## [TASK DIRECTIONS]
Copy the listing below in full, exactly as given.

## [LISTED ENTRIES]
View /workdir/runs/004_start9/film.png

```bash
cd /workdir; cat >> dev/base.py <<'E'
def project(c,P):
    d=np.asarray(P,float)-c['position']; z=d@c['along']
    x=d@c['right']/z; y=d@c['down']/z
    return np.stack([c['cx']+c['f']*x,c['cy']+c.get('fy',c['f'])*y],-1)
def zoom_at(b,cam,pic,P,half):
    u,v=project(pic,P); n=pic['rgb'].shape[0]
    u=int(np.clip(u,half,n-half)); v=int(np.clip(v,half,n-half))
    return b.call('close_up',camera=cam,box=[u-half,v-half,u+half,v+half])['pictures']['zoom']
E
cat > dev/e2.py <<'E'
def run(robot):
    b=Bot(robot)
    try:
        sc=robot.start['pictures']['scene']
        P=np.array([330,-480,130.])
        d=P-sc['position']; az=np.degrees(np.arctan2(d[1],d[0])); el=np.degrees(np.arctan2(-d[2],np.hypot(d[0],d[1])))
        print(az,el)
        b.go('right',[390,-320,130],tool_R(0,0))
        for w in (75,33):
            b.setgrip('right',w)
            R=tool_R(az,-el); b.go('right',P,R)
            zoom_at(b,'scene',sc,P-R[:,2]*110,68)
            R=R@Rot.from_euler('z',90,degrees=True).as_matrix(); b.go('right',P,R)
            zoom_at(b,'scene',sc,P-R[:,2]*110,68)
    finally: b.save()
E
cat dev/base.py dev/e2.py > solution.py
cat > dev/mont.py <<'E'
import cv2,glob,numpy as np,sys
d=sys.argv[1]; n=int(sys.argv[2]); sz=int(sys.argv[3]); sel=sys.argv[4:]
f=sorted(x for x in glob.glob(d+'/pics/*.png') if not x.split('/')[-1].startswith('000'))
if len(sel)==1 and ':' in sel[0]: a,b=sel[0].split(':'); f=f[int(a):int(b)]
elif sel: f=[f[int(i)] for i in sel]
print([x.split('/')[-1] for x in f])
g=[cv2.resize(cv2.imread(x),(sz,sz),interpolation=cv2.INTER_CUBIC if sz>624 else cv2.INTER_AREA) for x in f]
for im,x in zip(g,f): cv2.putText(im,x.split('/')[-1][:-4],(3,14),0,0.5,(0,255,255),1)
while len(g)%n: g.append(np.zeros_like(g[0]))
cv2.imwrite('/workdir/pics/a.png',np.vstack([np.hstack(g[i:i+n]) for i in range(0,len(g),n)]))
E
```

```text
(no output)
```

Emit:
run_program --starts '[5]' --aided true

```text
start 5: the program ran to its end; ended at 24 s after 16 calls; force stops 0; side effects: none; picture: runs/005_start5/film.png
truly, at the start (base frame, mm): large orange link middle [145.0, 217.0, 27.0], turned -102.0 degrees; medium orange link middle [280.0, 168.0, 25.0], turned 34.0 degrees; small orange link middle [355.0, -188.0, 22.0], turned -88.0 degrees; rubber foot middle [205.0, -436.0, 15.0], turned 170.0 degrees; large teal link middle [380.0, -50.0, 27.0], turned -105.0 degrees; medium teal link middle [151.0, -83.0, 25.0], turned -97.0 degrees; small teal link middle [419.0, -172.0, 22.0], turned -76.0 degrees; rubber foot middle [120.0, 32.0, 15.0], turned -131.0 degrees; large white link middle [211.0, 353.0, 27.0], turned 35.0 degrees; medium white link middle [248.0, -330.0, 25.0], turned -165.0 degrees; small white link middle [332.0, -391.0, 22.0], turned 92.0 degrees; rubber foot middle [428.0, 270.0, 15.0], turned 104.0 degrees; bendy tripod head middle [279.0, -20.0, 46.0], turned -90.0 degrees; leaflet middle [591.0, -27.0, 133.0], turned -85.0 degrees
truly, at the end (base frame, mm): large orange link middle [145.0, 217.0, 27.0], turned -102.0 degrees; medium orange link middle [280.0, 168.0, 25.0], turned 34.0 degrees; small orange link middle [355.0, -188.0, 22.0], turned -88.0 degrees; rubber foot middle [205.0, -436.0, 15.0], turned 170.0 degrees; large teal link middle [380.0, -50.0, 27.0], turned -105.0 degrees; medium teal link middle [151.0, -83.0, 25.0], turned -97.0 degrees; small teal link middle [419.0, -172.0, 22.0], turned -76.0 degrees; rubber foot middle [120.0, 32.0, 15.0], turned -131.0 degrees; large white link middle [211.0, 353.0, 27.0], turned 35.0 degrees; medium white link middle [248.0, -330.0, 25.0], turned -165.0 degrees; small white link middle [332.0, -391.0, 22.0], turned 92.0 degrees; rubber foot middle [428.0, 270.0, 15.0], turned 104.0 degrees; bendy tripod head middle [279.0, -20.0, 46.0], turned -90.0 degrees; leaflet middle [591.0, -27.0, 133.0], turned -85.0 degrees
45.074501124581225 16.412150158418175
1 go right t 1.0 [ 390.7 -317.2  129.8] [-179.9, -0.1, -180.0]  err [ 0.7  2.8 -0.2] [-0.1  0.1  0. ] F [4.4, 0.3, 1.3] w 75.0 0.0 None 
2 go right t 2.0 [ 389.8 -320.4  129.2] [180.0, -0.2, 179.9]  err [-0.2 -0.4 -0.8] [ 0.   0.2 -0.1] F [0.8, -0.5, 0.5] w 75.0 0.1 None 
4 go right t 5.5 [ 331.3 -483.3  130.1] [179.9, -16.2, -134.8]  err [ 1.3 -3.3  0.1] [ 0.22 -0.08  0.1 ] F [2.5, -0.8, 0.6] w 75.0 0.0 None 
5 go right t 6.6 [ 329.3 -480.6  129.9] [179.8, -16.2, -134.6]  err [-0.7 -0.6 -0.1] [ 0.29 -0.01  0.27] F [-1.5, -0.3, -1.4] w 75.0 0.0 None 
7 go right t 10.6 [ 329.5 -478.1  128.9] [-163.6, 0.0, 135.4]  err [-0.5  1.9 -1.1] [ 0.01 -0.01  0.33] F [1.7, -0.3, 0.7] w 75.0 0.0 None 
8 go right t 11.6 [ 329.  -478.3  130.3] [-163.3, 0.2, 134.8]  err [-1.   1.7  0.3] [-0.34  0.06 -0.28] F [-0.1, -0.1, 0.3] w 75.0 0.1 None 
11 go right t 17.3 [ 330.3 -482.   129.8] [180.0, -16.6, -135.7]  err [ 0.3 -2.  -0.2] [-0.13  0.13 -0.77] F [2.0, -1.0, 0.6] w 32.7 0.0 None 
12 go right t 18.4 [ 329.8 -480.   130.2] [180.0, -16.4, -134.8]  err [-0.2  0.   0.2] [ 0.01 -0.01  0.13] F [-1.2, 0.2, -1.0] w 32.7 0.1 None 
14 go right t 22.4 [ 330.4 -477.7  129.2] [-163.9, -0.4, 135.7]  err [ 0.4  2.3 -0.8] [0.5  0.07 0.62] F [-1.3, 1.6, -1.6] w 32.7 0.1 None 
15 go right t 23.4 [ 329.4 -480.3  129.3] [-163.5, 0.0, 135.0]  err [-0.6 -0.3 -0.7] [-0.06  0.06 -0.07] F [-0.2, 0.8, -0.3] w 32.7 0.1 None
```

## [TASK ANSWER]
View /workdir/runs/004_start9/film.png

```bash
cd /workdir; cat >> dev/base.py <<'E'
def project(c,P):
    d=np.asarray(P,float)-c['position']; z=d@c['along']
    x=d@c['right']/z; y=d@c['down']/z
    return np.stack([c['cx']+c['f']*x,c['cy']+c.get('fy',c['f'])*y],-1)
def zoom_at(b,cam,pic,P,half):
    u,v=project(pic,P); n=pic['rgb'].shape[0]
    u=int(np.clip(u,half,n-half)); v=int(np.clip(v,half,n-half))
    return b.call('close_up',camera=cam,box=[u-half,v-half,u+half,v+half])['pictures']['zoom']
E
cat > dev/e2.py <<'E'
def run(robot):
    b=Bot(robot)
    try:
        sc=robot.start['pictures']['scene']
        P=np.array([330,-480,130.])
        d=P-sc['position']; az=np.degrees(np.arctan2(d[1],d[0])); el=np.degrees(np.arctan2(-d[2],np.hypot(d[0],d[1])))
        print(az,el)
        b.go('right',[390,-320,130],tool_R(0,0))
        for w in (75,33):
            b.setgrip('right',w)
            R=tool_R(az,-el); b.go('right',P,R)
            zoom_at(b,'scene',sc,P-R[:,2]*110,68)
            R=R@Rot.from_euler('z',90,degrees=True).as_matrix(); b.go('right',P,R)
            zoom_at(b,'scene',sc,P-R[:,2]*110,68)
    finally: b.save()
E
cat dev/base.py dev/e2.py > solution.py
cat > dev/mont.py <<'E'
import cv2,glob,numpy as np,sys
d=sys.argv[1]; n=int(sys.argv[2]); sz=int(sys.argv[3]); sel=sys.argv[4:]
f=sorted(x for x in glob.glob(d+'/pics/*.png') if not x.split('/')[-1].startswith('000'))
if len(sel)==1 and ':' in sel[0]: a,b=sel[0].split(':'); f=f[int(a):int(b)]
elif sel: f=[f[int(i)] for i in sel]
print([x.split('/')[-1] for x in f])
g=[cv2.resize(cv2.imread(x),(sz,sz),interpolation=cv2.INTER_CUBIC if sz>624 else cv2.INTER_AREA) for x in f]
for im,x in zip(g,f): cv2.putText(im,x.split('/')[-1][:-4],(3,14),0,0.5,(0,255,255),1)
while len(g)%n: g.append(np.zeros_like(g[0]))
cv2.imwrite('/workdir/pics/a.png',np.vstack([np.hstack(g[i:i+n]) for i in range(0,len(g),n)]))
E
```

```text
(no output)
```

Emit:
run_program --starts '[5]' --aided true

```text
start 5: the program ran to its end; ended at 24 s after 16 calls; force stops 0; side effects: none; picture: runs/005_start5/film.png
truly, at the start (base frame, mm): large orange link middle [145.0, 217.0, 27.0], turned -102.0 degrees; medium orange link middle [280.0, 168.0, 25.0], turned 34.0 degrees; small orange link middle [355.0, -188.0, 22.0], turned -88.0 degrees; rubber foot middle [205.0, -436.0, 15.0], turned 170.0 degrees; large teal link middle [380.0, -50.0, 27.0], turned -105.0 degrees; medium teal link middle [151.0, -83.0, 25.0], turned -97.0 degrees; small teal link middle [419.0, -172.0, 22.0], turned -76.0 degrees; rubber foot middle [120.0, 32.0, 15.0], turned -131.0 degrees; large white link middle [211.0, 353.0, 27.0], turned 35.0 degrees; medium white link middle [248.0, -330.0, 25.0], turned -165.0 degrees; small white link middle [332.0, -391.0, 22.0], turned 92.0 degrees; rubber foot middle [428.0, 270.0, 15.0], turned 104.0 degrees; bendy tripod head middle [279.0, -20.0, 46.0], turned -90.0 degrees; leaflet middle [591.0, -27.0, 133.0], turned -85.0 degrees
truly, at the end (base frame, mm): large orange link middle [145.0, 217.0, 27.0], turned -102.0 degrees; medium orange link middle [280.0, 168.0, 25.0], turned 34.0 degrees; small orange link middle [355.0, -188.0, 22.0], turned -88.0 degrees; rubber foot middle [205.0, -436.0, 15.0], turned 170.0 degrees; large teal link middle [380.0, -50.0, 27.0], turned -105.0 degrees; medium teal link middle [151.0, -83.0, 25.0], turned -97.0 degrees; small teal link middle [419.0, -172.0, 22.0], turned -76.0 degrees; rubber foot middle [120.0, 32.0, 15.0], turned -131.0 degrees; large white link middle [211.0, 353.0, 27.0], turned 35.0 degrees; medium white link middle [248.0, -330.0, 25.0], turned -165.0 degrees; small white link middle [332.0, -391.0, 22.0], turned 92.0 degrees; rubber foot middle [428.0, 270.0, 15.0], turned 104.0 degrees; bendy tripod head middle [279.0, -20.0, 46.0], turned -90.0 degrees; leaflet middle [591.0, -27.0, 133.0], turned -85.0 degrees
45.074501124581225 16.412150158418175
1 go right t 1.0 [ 390.7 -317.2  129.8] [-179.9, -0.1, -180.0]  err [ 0.7  2.8 -0.2] [-0.1  0.1  0. ] F [4.4, 0.3, 1.3] w 75.0 0.0 None 
2 go right t 2.0 [ 389.8 -320.4  129.2] [180.0, -0.2, 179.9]  err [-0.2 -0.4 -0.8] [ 0.   0.2 -0.1] F [0.8, -0.5, 0.5] w 75.0 0.1 None 
4 go right t 5.5 [ 331.3 -483.3  130.1] [179.9, -16.2, -134.8]  err [ 1.3 -3.3  0.1] [ 0.22 -0.08  0.1 ] F [2.5, -0.8, 0.6] w 75.0 0.0 None 
5 go right t 6.6 [ 329.3 -480.6  129.9] [179.8, -16.2, -134.6]  err [-0.7 -0.6 -0.1] [ 0.29 -0.01  0.27] F [-1.5, -0.3, -1.4] w 75.0 0.0 None 
7 go right t 10.6 [ 329.5 -478.1  128.9] [-163.6, 0.0, 135.4]  err [-0.5  1.9 -1.1] [ 0.01 -0.01  0.33] F [1.7, -0.3, 0.7] w 75.0 0.0 None 
8 go right t 11.6 [ 329.  -478.3  130.3] [-163.3, 0.2, 134.8]  err [-1.   1.7  0.3] [-0.34  0.06 -0.28] F [-0.1, -0.1, 0.3] w 75.0 0.1 None 
11 go right t 17.3 [ 330.3 -482.   129.8] [180.0, -16.6, -135.7]  err [ 0.3 -2.  -0.2] [-0.13  0.13 -0.77] F [2.0, -1.0, 0.6] w 32.7 0.0 None 
12 go right t 18.4 [ 329.8 -480.   130.2] [180.0, -16.4, -134.8]  err [-0.2  0.   0.2] [ 0.01 -0.01  0.13] F [-1.2, 0.2, -1.0] w 32.7 0.1 None 
14 go right t 22.4 [ 330.4 -477.7  129.2] [-163.9, -0.4, 135.7]  err [ 0.4  2.3 -0.8] [0.5  0.07 0.62] F [-1.3, 1.6, -1.6] w 32.7 0.1 None 
15 go right t 23.4 [ 329.4 -480.3  129.3] [-163.5, 0.0, 135.0]  err [-0.6 -0.3 -0.7] [-0.06  0.06 -0.07] F [-0.2, 0.8, -0.3] w 32.7 0.1 None
```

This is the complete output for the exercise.